Researchers at Idaho National Laboratory (INL), in collaboration with General Electric and supported by the US Department of Energy (DOE), have made significant advancements in the development of high-assay low-enriched uranium (HALEU) fuel pellets for next-generation nuclear reactors.
Jennifer K. Watkins, Ph.D., U.S. WIN member, explains her role in this accomplishment.

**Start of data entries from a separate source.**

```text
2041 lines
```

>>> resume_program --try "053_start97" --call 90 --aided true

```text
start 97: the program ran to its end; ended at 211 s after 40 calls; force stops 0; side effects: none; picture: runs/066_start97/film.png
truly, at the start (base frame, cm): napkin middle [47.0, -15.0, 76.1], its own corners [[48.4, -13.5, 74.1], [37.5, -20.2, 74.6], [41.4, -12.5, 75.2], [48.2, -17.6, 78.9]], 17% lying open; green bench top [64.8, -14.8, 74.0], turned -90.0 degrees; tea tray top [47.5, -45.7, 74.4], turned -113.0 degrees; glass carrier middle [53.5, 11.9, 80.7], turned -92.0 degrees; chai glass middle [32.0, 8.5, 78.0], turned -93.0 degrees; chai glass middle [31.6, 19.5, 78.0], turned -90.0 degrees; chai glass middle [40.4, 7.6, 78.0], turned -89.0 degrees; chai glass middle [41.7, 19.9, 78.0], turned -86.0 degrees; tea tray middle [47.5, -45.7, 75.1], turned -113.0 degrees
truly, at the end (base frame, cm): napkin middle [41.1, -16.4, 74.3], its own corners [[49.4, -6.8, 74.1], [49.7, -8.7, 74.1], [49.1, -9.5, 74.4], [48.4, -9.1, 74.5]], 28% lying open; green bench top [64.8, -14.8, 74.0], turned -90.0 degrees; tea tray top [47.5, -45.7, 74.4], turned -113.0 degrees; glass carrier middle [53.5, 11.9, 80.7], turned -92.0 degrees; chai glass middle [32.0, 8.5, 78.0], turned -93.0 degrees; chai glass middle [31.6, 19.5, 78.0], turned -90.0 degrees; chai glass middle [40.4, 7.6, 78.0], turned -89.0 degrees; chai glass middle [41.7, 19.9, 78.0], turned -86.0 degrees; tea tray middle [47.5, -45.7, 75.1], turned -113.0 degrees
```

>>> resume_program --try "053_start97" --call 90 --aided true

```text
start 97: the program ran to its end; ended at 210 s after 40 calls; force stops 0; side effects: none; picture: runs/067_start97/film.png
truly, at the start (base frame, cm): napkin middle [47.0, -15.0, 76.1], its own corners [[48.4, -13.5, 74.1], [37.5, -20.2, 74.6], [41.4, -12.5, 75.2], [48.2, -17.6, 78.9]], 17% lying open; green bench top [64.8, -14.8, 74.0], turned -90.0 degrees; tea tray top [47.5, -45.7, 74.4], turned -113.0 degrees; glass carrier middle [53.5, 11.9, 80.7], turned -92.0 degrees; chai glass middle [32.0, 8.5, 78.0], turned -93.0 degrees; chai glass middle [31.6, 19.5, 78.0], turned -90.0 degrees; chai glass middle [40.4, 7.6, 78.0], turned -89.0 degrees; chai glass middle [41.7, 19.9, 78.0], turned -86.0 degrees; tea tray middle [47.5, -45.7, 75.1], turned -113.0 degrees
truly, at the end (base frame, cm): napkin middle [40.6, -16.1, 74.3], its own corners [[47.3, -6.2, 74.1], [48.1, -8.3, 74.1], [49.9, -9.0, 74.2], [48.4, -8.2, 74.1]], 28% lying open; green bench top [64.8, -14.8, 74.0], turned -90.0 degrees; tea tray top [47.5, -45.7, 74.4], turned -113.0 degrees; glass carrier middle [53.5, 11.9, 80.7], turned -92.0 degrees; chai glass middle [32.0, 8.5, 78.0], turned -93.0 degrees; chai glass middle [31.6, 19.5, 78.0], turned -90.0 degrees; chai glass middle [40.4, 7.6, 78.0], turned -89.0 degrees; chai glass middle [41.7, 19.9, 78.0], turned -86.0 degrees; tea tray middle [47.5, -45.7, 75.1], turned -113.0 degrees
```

Jennifer K. Watkins, Ph.D.
Summarize your career up to your current role
I spent 16 years in a finance position for a municipality and decided I wanted to do something else. I went back to school to finish my bachelor’s degree and was introduced to materials science. During my undergraduate career, I started working as a research assistant in the Advanced Materials Laboratory at Boise State University. It was during that time that I discovered the benefits of what nuclear energy has to offer and began my work in advanced nuclear fuel technology. My advisor offered me a graduate position and I opted to continue my education pursuing a doctorate in Materials Science & Engineering. I was fortunate to receive a Department of Energy Nuclear Energy University Program graduate fellowship, which allowed me to intern for 6 months at INL. During that time, I assisted with fabrication of U3Si2 fuel pellets, which were the first non-oxide fuel pellets to be irradiated in a commercial nuclear reactor. That experience led me to the INL Graduate Fellow program. That program allowed me to finish my coursework at Boise State, after which I transitioned to INL full-time to complete my Ph.D. research, focusing mainly on uranium nitride projects. After defending my dissertation, I took a full-time staff position at INL continuing my work in fabrication and synthesis of advanced technology nuclear fuels.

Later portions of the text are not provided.